Die Stadt Zürich besitzt nicht mehr viel freies Land für neue Überbauungen. Die Brache Guggach ist eines der letzten Grundstücke, auf dem eine Siedlung entstehen kann. Derzeit steht sie zur Zwischennutzung der Quartierbevölkerung zur Verfügung. Valentin Schilter, der mit «chornhuus.ch» letztes Wochenende zum zweiten Mal das Quartierfest «Musikwelle Guggach» auf der Brache organisiert hatte, bedauerte, dass es in der Stadt kaum mehr Raum für solche Veranstaltungen gibt. «Immer mehr Plätze gehen verloren», sagte er. «Ich finde es wichtig, dass man bei der Planung von Überbauungen die Vergangenheit eines Orts mit einbezieht».» Auch Andreas Hofer fand es einen guten Ansatz, bestehende Qualitäten weiterzuentwickeln, und Daniel Leupi versicherte: «Es wird bei der Überbauung Guggach einen Park im Innenbereich geben. Man will die Ideen von vorher einfliessen lassen.»
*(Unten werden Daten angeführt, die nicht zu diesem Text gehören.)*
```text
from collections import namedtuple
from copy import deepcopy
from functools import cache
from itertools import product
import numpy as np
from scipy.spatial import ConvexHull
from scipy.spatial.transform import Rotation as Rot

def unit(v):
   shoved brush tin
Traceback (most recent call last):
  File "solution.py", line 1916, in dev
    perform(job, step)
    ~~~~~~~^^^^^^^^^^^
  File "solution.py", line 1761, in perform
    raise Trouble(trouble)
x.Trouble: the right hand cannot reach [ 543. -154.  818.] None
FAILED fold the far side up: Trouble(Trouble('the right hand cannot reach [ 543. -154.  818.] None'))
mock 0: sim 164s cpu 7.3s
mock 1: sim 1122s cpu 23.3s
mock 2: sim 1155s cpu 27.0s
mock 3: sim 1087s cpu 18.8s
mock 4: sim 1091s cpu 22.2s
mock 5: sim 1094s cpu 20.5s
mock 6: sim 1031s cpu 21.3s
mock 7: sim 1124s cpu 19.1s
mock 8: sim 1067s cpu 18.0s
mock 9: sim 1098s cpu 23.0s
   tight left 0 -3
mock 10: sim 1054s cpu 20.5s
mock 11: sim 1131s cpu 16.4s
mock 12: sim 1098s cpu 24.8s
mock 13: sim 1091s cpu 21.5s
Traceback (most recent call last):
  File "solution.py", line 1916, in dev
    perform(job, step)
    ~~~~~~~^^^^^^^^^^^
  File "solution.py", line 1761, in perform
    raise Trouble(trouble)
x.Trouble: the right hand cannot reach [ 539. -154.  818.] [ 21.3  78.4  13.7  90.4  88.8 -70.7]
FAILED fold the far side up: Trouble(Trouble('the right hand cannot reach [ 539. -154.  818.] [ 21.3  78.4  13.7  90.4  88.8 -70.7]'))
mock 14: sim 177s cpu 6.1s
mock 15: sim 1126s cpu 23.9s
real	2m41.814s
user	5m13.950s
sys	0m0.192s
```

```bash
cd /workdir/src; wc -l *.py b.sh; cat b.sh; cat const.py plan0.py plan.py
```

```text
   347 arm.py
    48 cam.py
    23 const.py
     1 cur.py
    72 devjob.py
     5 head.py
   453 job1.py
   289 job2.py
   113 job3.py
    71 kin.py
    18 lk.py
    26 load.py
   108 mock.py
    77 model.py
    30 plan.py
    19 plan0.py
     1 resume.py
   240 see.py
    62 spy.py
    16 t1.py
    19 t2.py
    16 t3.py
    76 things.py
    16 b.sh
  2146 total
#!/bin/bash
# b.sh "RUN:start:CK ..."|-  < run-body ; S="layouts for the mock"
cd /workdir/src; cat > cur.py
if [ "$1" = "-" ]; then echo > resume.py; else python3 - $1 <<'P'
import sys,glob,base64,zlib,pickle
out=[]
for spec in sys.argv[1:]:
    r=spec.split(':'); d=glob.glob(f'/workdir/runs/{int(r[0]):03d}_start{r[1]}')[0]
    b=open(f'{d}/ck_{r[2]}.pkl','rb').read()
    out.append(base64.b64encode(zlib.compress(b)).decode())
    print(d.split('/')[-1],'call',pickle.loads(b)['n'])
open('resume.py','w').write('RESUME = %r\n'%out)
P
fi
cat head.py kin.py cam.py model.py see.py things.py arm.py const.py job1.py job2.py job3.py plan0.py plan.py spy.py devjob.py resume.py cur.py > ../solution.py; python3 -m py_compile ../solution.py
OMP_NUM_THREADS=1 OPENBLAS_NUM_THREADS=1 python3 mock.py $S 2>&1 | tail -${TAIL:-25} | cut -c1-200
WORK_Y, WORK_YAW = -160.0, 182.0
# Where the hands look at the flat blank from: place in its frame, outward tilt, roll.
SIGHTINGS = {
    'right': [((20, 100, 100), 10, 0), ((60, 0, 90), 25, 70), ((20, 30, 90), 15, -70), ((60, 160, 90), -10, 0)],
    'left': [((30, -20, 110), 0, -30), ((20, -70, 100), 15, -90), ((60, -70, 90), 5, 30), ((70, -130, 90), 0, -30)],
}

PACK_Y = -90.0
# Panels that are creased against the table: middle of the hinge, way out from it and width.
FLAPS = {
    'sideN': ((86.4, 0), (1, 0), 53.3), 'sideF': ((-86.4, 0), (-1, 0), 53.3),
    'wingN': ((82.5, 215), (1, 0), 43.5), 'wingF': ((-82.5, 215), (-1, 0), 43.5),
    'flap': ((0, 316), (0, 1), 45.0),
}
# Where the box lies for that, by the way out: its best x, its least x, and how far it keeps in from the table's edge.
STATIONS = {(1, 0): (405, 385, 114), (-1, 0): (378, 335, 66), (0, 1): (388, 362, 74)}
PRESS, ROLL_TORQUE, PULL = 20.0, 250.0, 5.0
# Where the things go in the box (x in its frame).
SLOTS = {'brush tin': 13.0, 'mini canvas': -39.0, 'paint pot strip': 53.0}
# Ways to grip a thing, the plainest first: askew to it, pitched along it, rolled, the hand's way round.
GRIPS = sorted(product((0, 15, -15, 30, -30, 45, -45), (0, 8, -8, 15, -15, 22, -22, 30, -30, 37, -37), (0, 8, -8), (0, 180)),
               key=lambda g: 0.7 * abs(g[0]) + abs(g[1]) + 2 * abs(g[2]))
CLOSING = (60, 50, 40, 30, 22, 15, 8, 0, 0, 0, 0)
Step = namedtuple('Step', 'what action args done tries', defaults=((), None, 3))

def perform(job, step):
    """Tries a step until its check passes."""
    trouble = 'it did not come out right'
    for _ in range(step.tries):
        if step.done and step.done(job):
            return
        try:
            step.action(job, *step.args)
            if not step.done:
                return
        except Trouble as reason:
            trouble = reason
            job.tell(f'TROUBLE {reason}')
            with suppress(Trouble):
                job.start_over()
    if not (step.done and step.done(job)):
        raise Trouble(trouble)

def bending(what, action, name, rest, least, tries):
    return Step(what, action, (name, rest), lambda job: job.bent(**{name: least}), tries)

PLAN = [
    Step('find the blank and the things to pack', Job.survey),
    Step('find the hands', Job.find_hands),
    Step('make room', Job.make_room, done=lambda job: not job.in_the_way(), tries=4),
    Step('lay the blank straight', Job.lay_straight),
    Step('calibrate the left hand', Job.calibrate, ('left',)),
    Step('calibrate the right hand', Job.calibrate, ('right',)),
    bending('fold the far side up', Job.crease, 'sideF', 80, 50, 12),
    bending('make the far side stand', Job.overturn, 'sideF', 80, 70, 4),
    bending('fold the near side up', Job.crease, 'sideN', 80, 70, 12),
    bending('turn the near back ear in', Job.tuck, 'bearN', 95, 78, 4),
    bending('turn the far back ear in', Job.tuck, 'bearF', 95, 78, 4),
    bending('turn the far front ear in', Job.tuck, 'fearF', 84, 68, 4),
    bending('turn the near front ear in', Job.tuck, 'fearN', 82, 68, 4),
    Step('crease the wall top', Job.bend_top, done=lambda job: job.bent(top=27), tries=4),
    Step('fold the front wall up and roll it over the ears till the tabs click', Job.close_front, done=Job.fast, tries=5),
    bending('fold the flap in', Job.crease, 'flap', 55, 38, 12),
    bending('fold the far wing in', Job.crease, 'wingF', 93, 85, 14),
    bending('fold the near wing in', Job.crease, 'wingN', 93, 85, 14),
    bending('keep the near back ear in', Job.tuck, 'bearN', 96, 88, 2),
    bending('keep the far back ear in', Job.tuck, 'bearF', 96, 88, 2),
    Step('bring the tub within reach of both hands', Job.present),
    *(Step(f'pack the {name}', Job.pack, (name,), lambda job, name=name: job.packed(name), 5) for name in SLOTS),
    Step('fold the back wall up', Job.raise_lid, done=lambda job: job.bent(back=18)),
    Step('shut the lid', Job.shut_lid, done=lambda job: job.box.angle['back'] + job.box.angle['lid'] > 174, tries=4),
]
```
Mehr Freiraum, kleine Läden
Aber was wünschen Quartierbewohnerinnen und -bewohner für diesen Ort? Eine Begegnungszone, mehr Freiraum, kleine Läden, einen Fussgängerstreifen, lauteten die Antworten aus dem Publikum. «Der öffentliche Raum sollte nicht nur zum Durchlaufen da sein. Die Menschen müssen ihn sich aneignen, ihn spontan nutzen können», sagte die Künstlerin Bettina Baltensweiler, die mit Kunstaktionen im öffentlichen Raum schon oft von sich reden gemacht hat. «Der öffentliche Raum muss für die Menschen da sein», sagte Stadtrat Leupi. «Wenn die Dichte steigt, braucht es auch entsprechend mehr Freiraum.»

Hans Ulrich Weber, ehemaliger Co-Präsident des Quartiervereins Unterstrass, bemängelte, dass die verschiedenen Siedlungen nicht zueinander passen würden. «Jede Siedlung wurde separat geplant. Oft ist noch ein Hag dazwischen. So kann kein echtes Quartier entstehen», sagte er. «Die Zeit der Gründerquartiere ist vorbei», entgegnete Andreas Hofer. «Ich habe kein Problem damit, dass jeder sein Ding macht.»

Quartier mit einbeziehen
Joris van Wezemael hält es für wichtig, dass mehr öffentliche Diskussionen über die Quartierentwicklung stattfinden. «Wir sollten kollektiv über Räume nachdenken», sagte er. «Was dereinst auf der Brache steht, ist ein Prozess», erklärte Daniel Leupi. «Es gibt noch keine Gesamtplanung. Fest steht, dass Raum für ein eventuelles Schulhaus frei bleibt. Ich bin bereit, das Quartier in die Planung mit einzubeziehen. Mein Wunsch ist es, dass hier eine Siedlung entsteht, in der die Menschen gerne wohnen und die ein Input für ein lebendiges Quartier sein wird.»